Monday 27 January 2020

The insanity of the non-reaction of the NZ authorities to the "coronavirus" pandemic


What a clusterf..k!

If this was not replicated all around the world I would not believe the stupidity of the government and health officials who are taking their marching orders from the WHO that seems to have sat on information on this outbreak since the beginning of December when the Chinese informed them.

From what I can glean from comments on social media and from what people have reported to me of conversations the public at large really do get it where the authorities pretend not to.

They may not get abrupt climate change or the threat of thermonuclear war but they get this.

Afterall they have been told to fear a pandemic  since time immemorial.

Coronavirus outbreak: Chinese tourists on the same flight as person with deadly illness arrive in NZ

Passengers from international flights at Auckland Airport on Monday 27 January, after flights from Guangzhou and Shanghai had touched down. Some people were wearing masks.
27 January, 2020

A group of Chinese tourists who were on the same flight as a person with the deadly coronavirus have arrived in New Zealand.
There are now more than 2000 cases and at least 56 deaths from the virus, which emerged from the Chinese city Wuhan.

Health Minister David Clark confirmed to The AM Show on Monday some passengers had travelled to Australia along with an infected person before coming to New Zealand.
People arriving in New Zealand from China will now be screened as the spread of the virus shows no sign of slowing down.

Clark says the situation is being closely watched, adding those tourists who arrived in the country have been checked by St John staff for symptoms.

"The vast majority were clear," he told The AM Show on Monday. "Those that had minor snivels have been monitored and are going to continue to be monitored by St John.

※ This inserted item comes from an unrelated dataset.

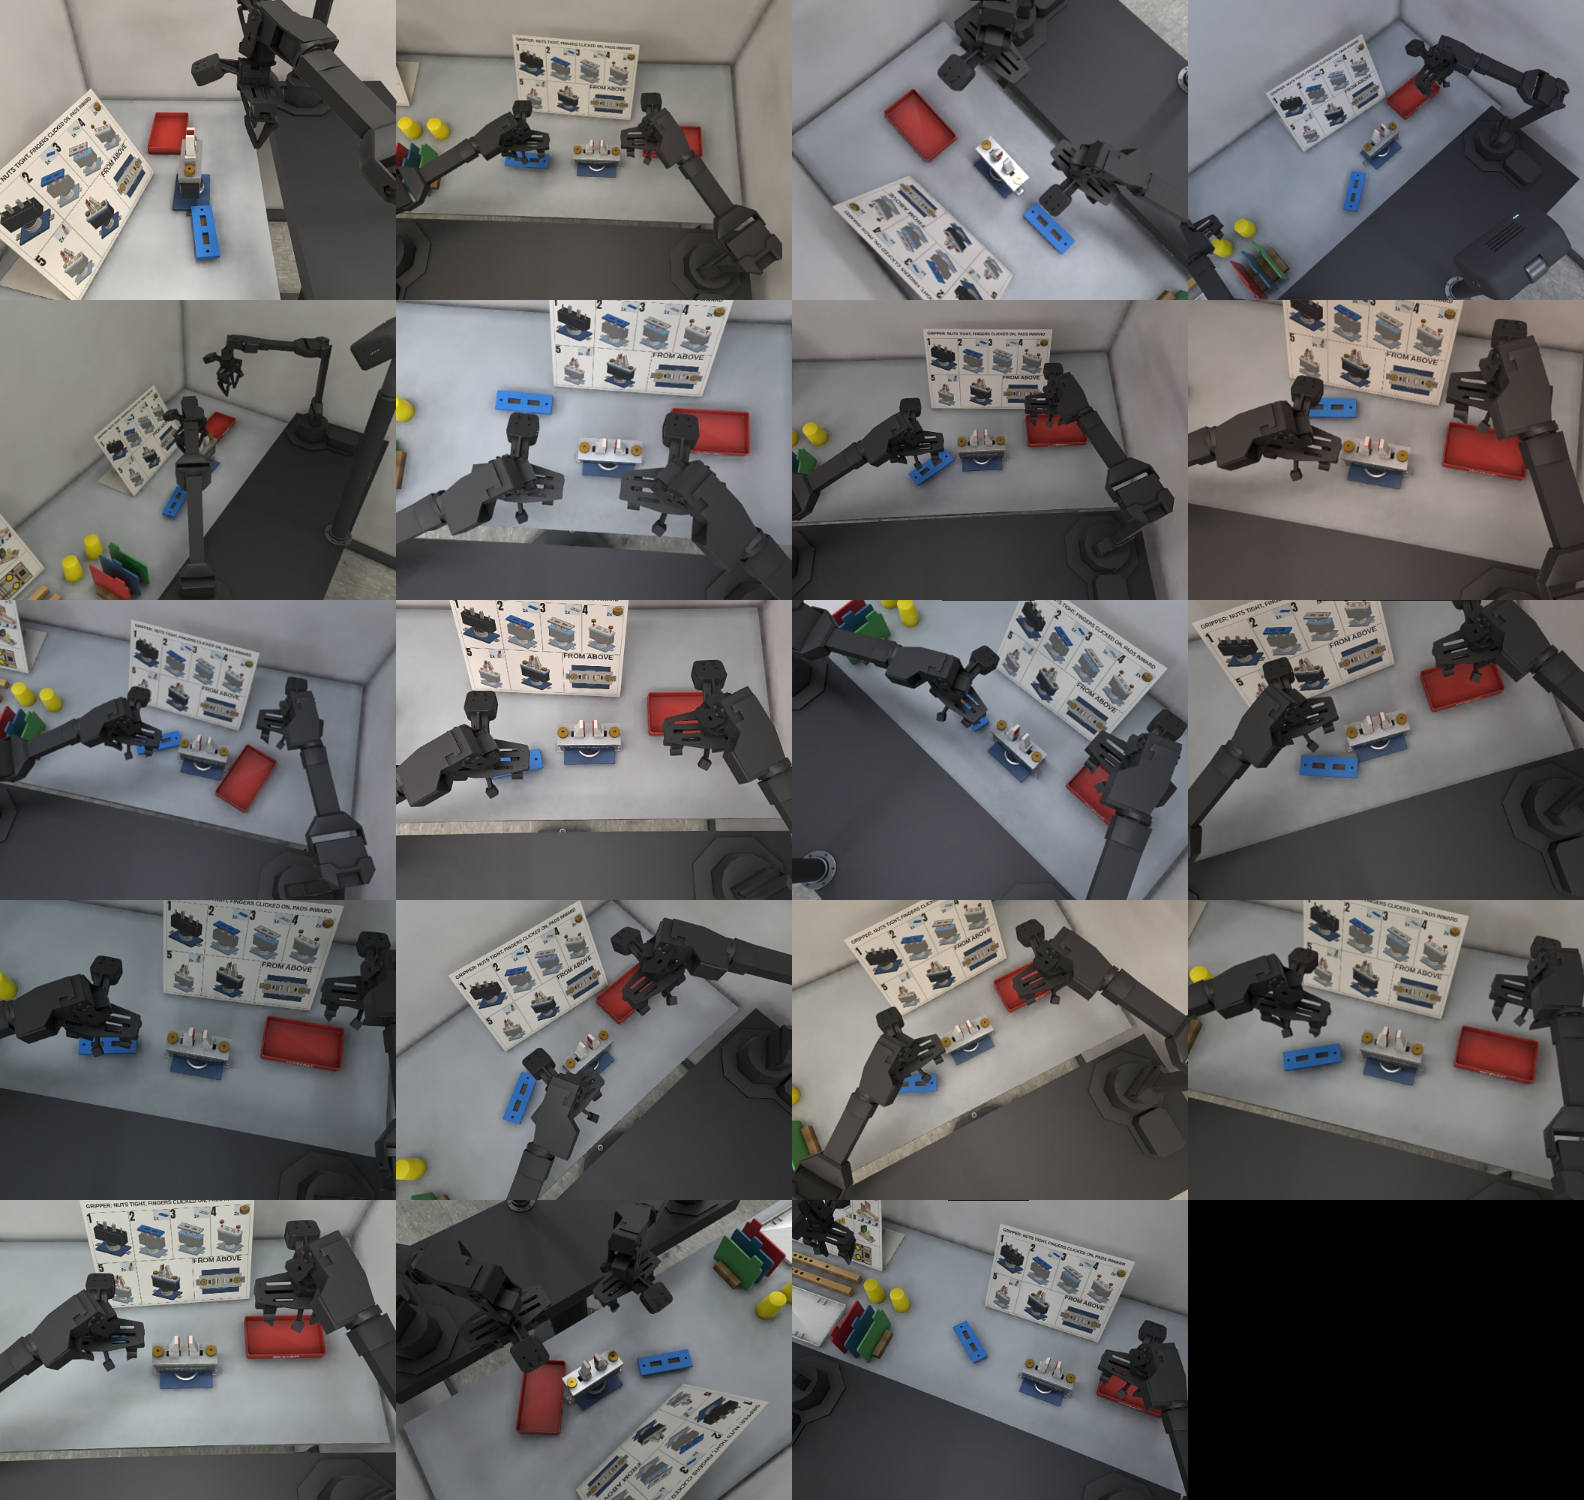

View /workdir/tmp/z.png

"My understanding is that they'd voluntarily kept to themselves and also that they're being monitored by health professionals - we think it's very unlikely that they have this condition at all."

Clark said it had been a rapidly-evolving situation.

"We are still finding out more about the virus as it goes on," he said.

"We're moving in step with what the clinical experts tell us.

"All of the time we have different things arriving in New Zealand and we're taking the steps that the medical experts tell us are the right things to do."

As a fifth case of the virus has appeared across the ditch, Australia correspondent Jason Morrison told The AM Show it's likely more will emerge.


 


China coronavirus checks: 
'Looking for a needle in a 
haystack'

Visitors from China arrive at Auckland Airport. 27.1.2020
RNZ,
27 January, 2020

This morning, health professionals were for the first time standing at the ready at Christchurch and Auckland airports to hand out information and check any unwell passengers from flights arriving from China.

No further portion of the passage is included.